Question from Kirill
Hi there, just bought these boots online, since none of the NZ retailers stock them. How do you mold the stock liners in the shop, blower or oven, and how hot/long? And what is the best way to mold them at home (if there's any) if needed? Thanks!
Answer from Carlos M
Hi Kirill,

We use a heat molding oven, roughly 5-7 minutes of heating, but mostly gauge the temp by when the liner starts to feel soft/floppy. You don't want to overcook it, just going until the tongue starts to flop down/it feels pliable. For home molding, you could use your oven, but Intuition also has a great  home fitting guide and we sell their  fit kits.
Answer this question:

lance j (used product regularly)
For the last three years I skied the Tecnica ZeroG Pro Tour boot. The yellow version. The weight is good for a beef boot, and the downhill performance is solid, though there is zero progressiveness to the flex. Uphill it was horrible. I thought about getting out the dremmel and trying to mod it to loosen up the walk, but instead decided sell the Tecnicas and try a different boot.

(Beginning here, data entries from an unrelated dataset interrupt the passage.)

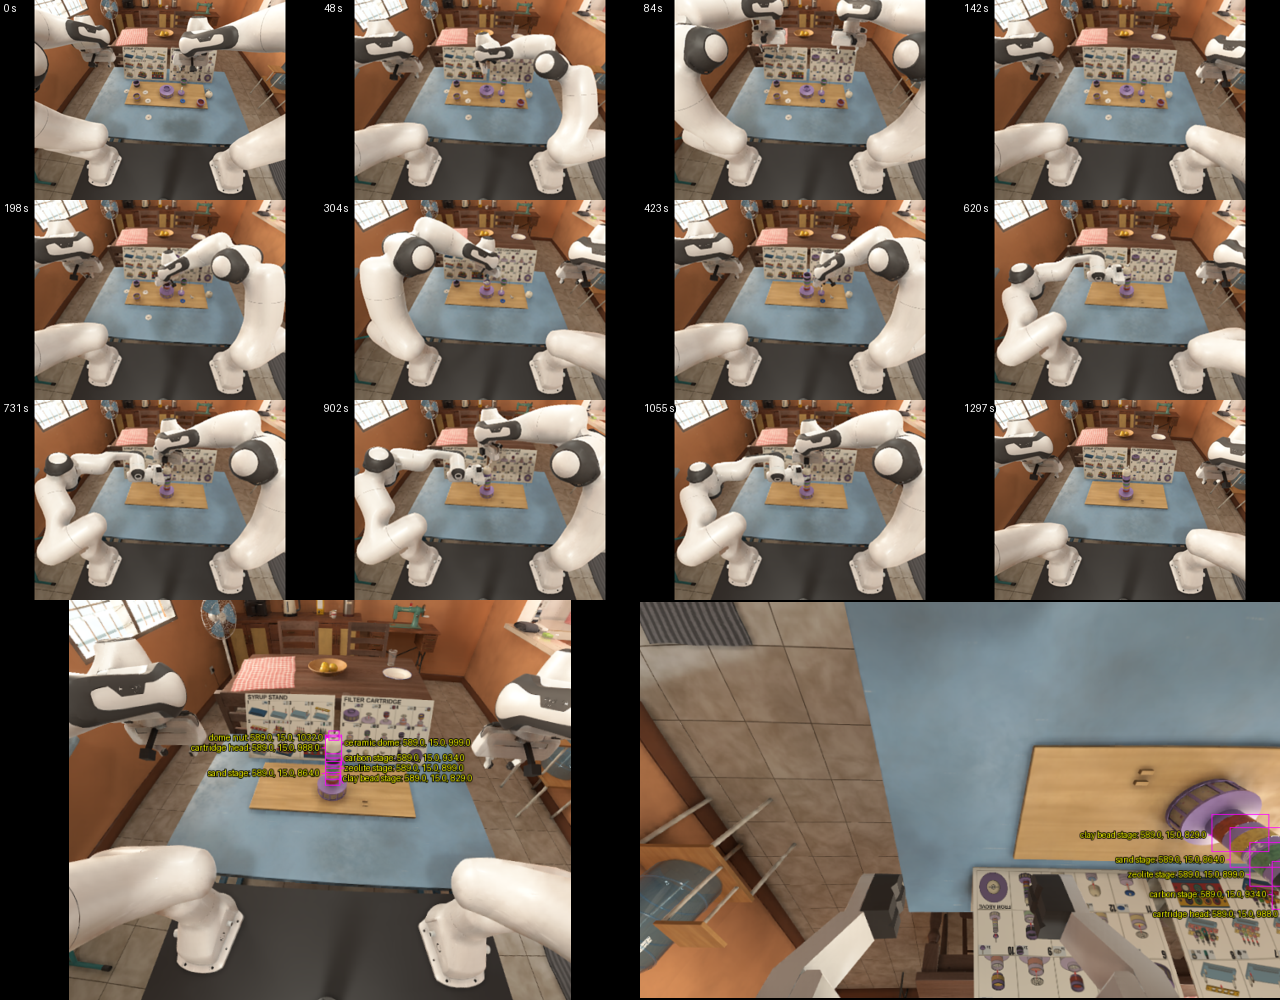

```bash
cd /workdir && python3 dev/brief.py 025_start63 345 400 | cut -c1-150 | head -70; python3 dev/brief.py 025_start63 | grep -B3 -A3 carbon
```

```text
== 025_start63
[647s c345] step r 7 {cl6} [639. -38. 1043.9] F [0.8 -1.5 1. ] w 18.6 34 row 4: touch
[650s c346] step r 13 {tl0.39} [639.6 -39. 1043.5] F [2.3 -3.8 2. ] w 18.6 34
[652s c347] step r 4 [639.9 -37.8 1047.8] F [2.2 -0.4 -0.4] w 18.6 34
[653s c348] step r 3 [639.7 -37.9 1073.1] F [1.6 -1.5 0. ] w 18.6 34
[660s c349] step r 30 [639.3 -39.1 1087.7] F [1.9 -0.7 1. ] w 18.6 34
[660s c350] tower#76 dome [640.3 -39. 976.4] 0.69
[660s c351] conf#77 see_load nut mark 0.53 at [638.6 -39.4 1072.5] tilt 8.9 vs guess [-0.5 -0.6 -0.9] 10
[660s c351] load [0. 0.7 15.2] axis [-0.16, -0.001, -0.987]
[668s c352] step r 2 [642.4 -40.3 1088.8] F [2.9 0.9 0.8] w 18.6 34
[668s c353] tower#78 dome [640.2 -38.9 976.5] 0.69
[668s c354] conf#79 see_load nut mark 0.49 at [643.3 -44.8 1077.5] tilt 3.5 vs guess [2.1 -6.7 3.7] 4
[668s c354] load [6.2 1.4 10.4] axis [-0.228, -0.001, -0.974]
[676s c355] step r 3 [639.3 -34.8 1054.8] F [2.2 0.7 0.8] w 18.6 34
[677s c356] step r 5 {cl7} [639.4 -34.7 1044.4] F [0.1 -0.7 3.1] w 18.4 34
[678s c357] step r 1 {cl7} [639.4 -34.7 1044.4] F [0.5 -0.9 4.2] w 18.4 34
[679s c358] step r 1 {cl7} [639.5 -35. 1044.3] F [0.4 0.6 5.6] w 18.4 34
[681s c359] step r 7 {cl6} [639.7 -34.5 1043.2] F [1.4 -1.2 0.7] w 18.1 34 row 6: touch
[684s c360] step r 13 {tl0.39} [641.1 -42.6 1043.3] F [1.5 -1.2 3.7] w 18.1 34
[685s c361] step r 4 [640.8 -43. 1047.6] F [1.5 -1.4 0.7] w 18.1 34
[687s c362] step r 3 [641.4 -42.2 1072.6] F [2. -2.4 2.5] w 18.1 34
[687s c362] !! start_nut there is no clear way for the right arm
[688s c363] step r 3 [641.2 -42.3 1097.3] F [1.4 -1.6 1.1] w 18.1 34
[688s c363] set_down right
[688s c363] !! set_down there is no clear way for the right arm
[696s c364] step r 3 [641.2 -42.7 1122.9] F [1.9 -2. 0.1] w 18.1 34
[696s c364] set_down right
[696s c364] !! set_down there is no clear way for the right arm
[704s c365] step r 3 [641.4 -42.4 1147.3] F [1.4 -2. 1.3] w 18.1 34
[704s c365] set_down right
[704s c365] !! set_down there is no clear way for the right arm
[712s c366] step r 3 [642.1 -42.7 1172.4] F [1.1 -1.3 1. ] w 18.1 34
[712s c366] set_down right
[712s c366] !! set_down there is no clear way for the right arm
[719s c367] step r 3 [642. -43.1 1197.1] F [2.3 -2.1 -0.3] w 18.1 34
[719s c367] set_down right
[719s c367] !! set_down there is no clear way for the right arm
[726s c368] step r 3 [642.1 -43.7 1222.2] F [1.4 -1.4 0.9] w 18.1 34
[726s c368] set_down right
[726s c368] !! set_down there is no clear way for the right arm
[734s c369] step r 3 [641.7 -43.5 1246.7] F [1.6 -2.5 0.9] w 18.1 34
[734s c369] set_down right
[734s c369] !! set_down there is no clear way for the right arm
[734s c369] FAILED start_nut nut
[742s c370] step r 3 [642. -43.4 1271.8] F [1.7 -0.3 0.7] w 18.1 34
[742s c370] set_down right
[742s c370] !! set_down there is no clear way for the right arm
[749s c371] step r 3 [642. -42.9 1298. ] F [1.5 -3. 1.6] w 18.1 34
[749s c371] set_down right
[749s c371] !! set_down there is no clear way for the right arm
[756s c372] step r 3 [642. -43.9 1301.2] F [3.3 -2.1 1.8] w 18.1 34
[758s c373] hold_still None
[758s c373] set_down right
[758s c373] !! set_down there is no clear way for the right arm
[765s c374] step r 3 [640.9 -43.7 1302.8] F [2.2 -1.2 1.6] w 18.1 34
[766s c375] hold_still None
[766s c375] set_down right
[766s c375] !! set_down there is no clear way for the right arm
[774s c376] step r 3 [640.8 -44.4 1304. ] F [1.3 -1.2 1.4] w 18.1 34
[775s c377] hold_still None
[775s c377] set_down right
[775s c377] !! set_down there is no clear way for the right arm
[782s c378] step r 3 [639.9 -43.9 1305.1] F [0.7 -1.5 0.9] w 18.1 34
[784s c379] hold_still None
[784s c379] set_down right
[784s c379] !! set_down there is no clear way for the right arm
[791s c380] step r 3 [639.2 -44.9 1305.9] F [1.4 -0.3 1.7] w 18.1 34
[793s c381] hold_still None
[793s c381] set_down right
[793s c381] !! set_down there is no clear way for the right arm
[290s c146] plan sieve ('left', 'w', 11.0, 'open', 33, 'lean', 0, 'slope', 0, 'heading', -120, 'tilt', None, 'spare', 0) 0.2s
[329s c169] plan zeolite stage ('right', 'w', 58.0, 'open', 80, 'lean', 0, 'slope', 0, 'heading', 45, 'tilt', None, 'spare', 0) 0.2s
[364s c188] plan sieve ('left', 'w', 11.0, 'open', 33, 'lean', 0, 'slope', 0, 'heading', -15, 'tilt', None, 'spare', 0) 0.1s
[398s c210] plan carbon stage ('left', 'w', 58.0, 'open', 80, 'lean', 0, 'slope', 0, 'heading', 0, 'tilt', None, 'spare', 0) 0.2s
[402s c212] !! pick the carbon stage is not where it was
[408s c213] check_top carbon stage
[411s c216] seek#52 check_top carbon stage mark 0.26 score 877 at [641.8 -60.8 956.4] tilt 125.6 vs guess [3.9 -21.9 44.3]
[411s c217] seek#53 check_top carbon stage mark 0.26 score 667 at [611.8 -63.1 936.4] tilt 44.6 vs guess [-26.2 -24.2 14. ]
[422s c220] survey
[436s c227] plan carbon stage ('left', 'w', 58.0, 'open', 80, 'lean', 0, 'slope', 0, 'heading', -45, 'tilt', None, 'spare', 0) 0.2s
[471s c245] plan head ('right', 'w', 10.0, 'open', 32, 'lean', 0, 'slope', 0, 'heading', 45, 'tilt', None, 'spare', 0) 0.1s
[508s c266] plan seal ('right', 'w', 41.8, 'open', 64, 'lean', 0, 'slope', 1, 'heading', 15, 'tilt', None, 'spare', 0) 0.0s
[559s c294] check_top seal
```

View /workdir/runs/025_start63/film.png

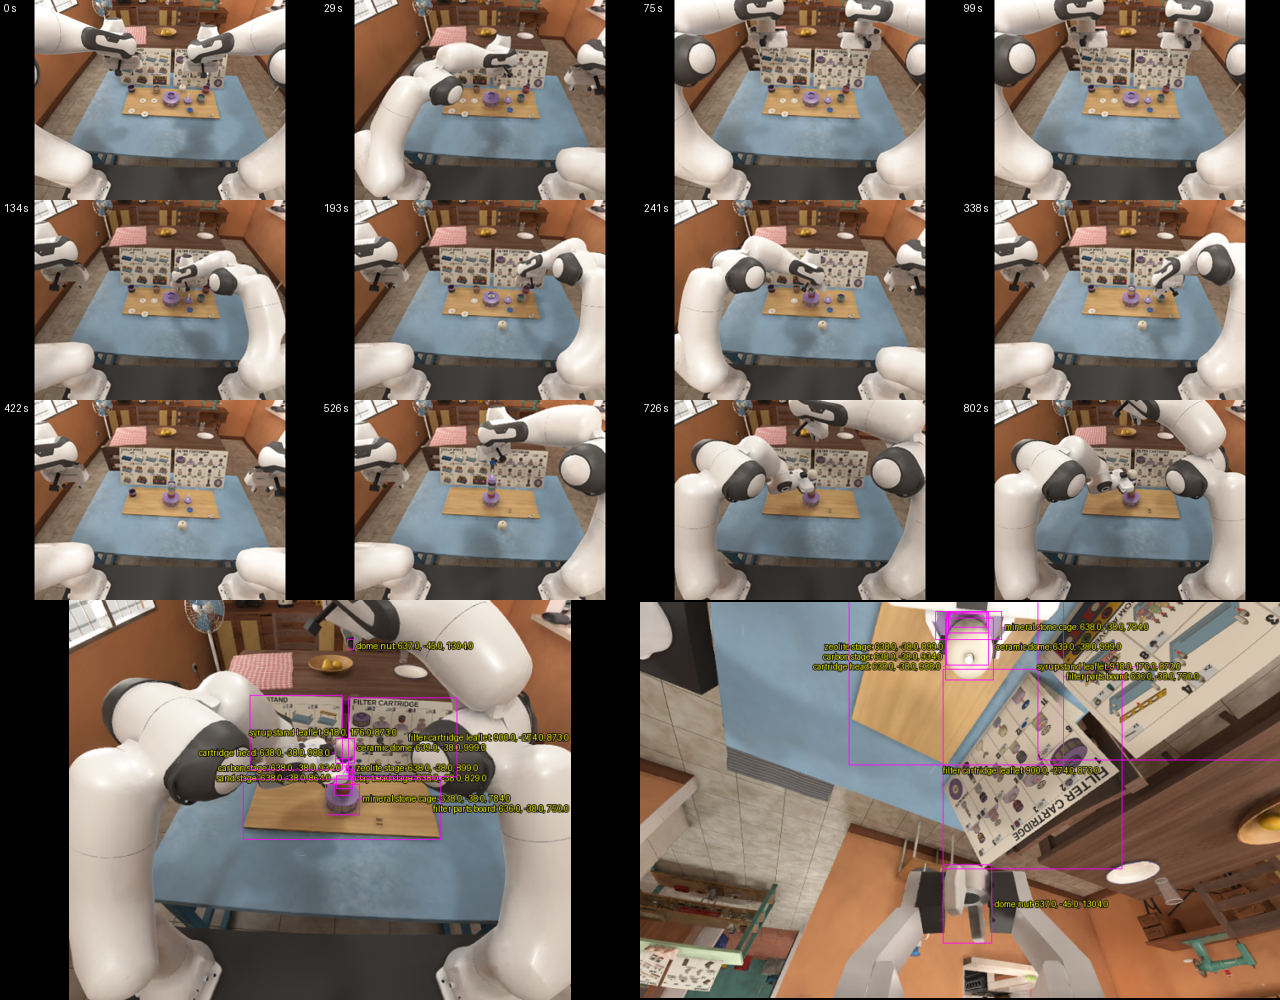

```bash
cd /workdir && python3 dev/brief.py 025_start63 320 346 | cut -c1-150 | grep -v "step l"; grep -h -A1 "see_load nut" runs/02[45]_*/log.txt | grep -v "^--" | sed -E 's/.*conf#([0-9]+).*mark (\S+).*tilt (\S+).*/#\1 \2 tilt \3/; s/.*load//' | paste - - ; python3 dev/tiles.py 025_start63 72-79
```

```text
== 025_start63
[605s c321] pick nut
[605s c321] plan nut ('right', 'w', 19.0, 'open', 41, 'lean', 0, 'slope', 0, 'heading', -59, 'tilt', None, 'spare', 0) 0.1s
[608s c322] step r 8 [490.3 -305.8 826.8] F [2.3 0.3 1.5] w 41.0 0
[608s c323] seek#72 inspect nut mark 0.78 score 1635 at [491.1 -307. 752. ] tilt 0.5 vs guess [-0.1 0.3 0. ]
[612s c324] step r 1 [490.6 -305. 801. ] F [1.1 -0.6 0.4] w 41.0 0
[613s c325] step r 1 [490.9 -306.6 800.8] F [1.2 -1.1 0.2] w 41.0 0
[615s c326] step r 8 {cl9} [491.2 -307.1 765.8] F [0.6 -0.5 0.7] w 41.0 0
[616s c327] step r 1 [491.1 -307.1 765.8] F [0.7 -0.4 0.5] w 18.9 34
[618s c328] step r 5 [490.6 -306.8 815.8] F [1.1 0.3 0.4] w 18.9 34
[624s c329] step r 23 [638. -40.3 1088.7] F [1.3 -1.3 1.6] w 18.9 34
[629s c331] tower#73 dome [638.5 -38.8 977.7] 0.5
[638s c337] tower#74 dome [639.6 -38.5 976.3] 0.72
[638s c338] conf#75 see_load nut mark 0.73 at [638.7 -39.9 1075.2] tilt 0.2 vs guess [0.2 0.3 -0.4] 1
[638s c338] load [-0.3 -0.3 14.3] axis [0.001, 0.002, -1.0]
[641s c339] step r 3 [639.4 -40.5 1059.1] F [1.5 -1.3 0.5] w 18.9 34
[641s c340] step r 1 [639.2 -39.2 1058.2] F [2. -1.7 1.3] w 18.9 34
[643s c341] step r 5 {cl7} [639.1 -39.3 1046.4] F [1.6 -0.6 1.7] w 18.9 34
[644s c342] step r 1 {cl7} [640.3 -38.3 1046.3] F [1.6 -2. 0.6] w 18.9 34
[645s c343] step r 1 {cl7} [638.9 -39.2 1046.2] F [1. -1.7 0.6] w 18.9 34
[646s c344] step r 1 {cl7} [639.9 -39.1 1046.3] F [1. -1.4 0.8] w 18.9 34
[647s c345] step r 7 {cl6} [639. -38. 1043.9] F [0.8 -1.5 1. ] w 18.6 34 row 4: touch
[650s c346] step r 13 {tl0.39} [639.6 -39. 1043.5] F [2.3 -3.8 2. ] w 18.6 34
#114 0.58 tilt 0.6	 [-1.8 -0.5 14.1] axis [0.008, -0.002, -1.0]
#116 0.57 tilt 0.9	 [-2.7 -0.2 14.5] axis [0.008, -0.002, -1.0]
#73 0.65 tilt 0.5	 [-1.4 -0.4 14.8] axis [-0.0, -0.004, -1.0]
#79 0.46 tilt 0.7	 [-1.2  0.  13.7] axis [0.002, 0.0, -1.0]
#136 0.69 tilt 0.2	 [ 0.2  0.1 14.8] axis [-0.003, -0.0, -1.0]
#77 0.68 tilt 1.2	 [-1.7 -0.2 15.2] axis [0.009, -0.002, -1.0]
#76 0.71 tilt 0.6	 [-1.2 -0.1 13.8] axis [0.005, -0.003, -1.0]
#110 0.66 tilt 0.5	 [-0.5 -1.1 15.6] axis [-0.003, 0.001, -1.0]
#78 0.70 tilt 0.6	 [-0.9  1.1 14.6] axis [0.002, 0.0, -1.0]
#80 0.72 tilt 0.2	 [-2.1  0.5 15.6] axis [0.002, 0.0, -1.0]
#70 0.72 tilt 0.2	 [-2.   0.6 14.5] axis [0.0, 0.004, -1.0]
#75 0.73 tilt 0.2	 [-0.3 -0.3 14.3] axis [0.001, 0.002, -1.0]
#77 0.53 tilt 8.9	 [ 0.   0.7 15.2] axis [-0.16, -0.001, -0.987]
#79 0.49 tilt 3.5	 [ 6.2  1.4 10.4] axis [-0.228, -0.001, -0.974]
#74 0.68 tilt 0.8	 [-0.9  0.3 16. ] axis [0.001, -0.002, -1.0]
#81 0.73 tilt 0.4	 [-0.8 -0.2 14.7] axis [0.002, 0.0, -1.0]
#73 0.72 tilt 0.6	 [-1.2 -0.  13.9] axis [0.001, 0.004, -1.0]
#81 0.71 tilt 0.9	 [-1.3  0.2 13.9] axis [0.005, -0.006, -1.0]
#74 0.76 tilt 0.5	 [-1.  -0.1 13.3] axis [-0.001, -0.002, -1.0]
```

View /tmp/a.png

A friend works for Lange and really pushed me to give their boots a try - which I never did when I worked for Rossi.

After trying on a lot of boots from a lot of manufacturers, I settled on the XT3 - 130 LV. I have a 97 and 95mm width at the ball of my super-narrow feet, so the LV was perfect. I molded them and also molded a pair of lighter touring liners from Palau that I had hanging around.

I spent the last month of 22/23 season in these and glacier time as well. The difference between these and the ZeroG was massive. They made me relearn how to ski well - things that I could get away with having bad technique and muscling through with the stiff and immediate ZeroG boot didn't work in the XT3. The result was that I was forced to return to being a better skier, and when I did, it helped all over - piste, big spring lines, and icy glaciers.

They don't walk like my old Atomic Backland Carbons, but they are far better than the ZeroG. I thought the little flick-lever for the ski/walk mode would be worse than the double-lock bar from Tecnica, but that wasn't the case. No icing, no problems (and much better than my only other experience with a hidden walkl/ski system which was in the La Sportiva Spector 2.0).

It would be great if these boots walked even better and were lighter. I'm going to give Loïs (my friend) a hard time about getting Lange to make something that takes the best of the XT3 and puts it in a form more similar to the Backland XTD or Fisher TransAlp. But, for a big mountain boot, there is nothing that I've skied that is close. Now I get why Sam Anthamatten and a lot of other big mountain skiers choose them.